Вот так мы, все трое, оказываемся за сараем, мы тяжело дышим после бега наперегонки — и в этот момент прибывает супружеская чета Лауэри. Пока их машина катит по длинной подъездной дорожке к нашему домику, Клэр успевает надеть поверх купального костюма халат.
На мне вельветовые шорты, вылинявшая футболка и стоптанные теннисные туфли — экипировка, оставшаяся еще со времени учебы в Сиракьюсе. Узнать меня для Элен не составит труда. А вот узнаю ли я ее? Смогу ли объяснить Клэр (и должен ли объяснять?), что единственное, чего мне на самом деле хочется, это просто взглянуть…
Мне рассказывали, что в довершение ко всем своим хворям Элен набрала где-то килограммов десять. Если это и впрямь так, значит, с тех пор она похудела килограммов на пятнадцать. Из машины она выходит во всем великолепии — самой собой. Пожалуй, она стала бледнее, чем мне запомнилось, или, вернее, ее бледность имеет несколько иной оттенок по сравнению с той квакерски-чистой белизной кожи, к которой я в последнее время привык. Бледность Элен прозрачна, и, если угодно, она источает сияние. Только истончившиеся руки и шея напоминают о том, что у нее были нелады со здоровьем и (что куда важнее!) что ей уже где-то между тридцатью и сорока. Если абстрагироваться от этого, она вновь ослепительна и неотразима.

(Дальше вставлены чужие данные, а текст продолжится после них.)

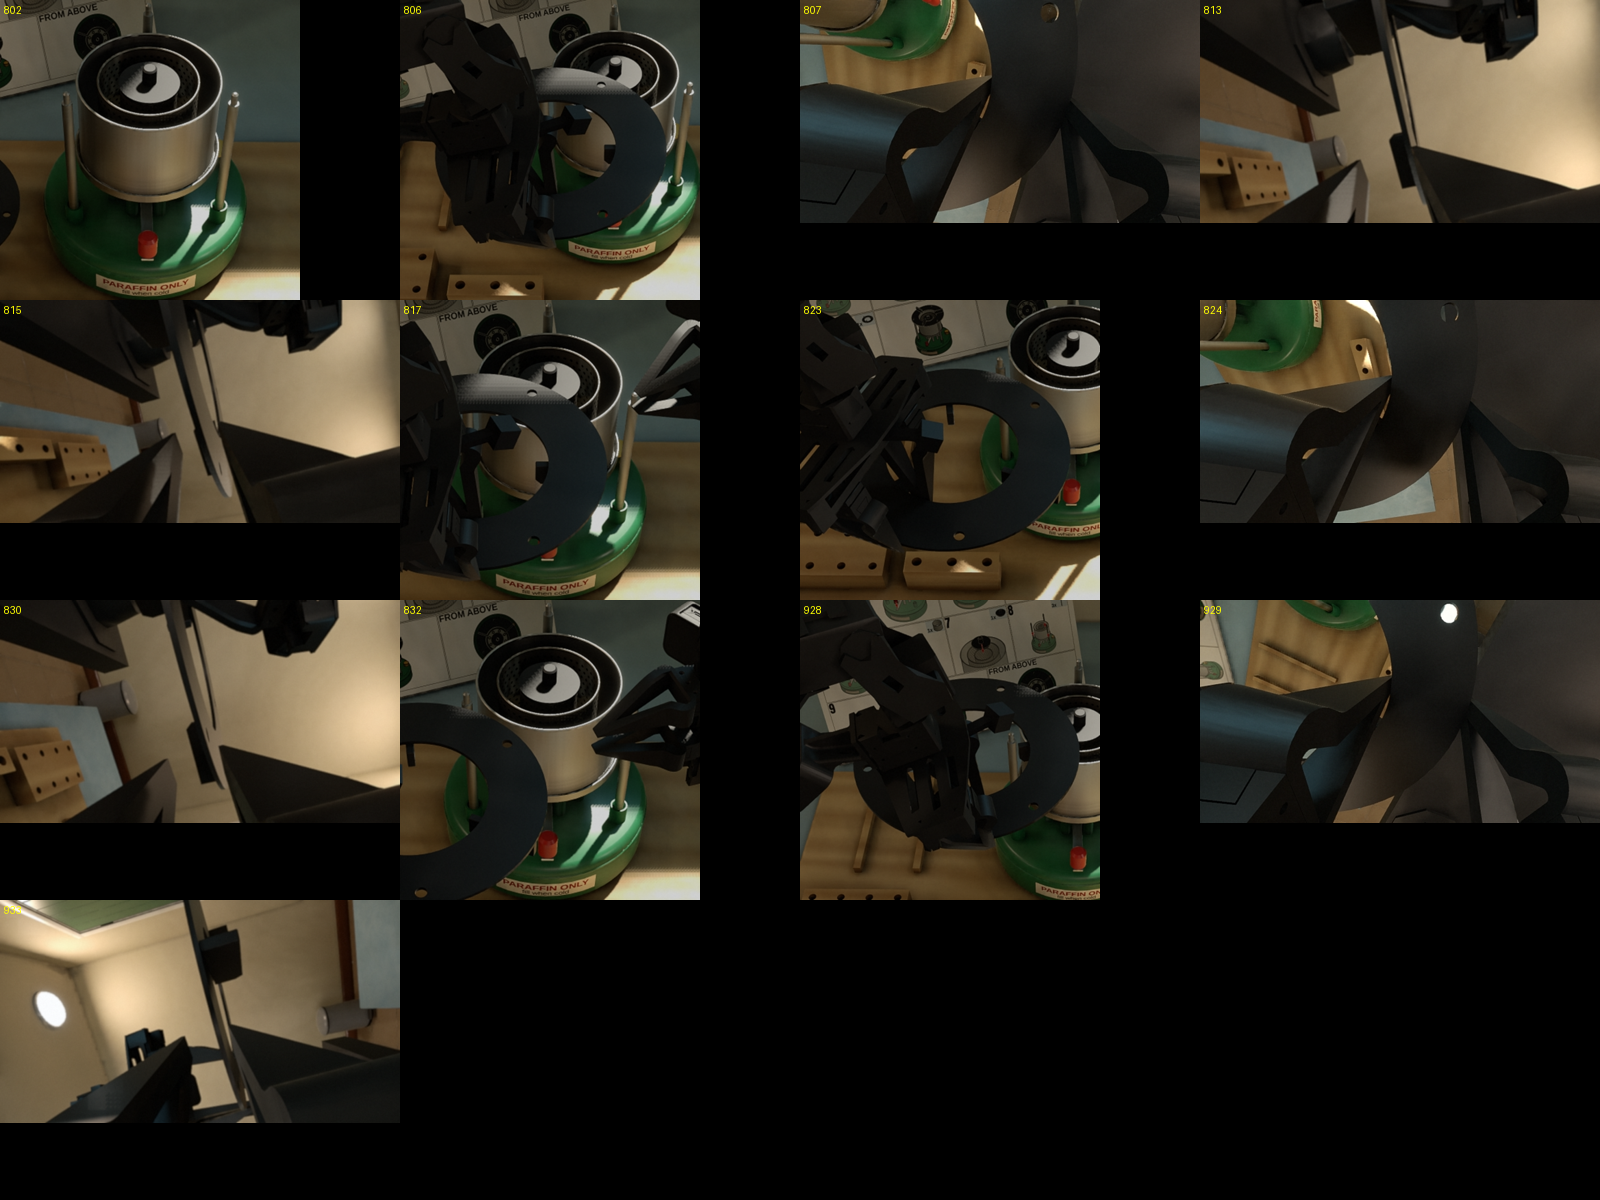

Ее муж пожимает мне руку. Я ожидал, что он окажется повыше ростом, да и постарше, мне кажется, бывшие мужья всегда ждут от новых чего-то такого. У Лауэри коротко подстриженная черная борода, он носит очки в черепаховой оправе, росточком он не высок, но подтянутый, сильный, спортивный. На обоих супругах джинсы и сандалии на босу ногу, цветастые рубахи с открытым воротом; оба подстрижены под принца Вэлианта.[40] Из драгоценностей и муж, и жена носят только обручальные кольца. Все это мне ровным счетом ничего не говорит. Не исключено, что изумруды покоятся дома в шкатулке.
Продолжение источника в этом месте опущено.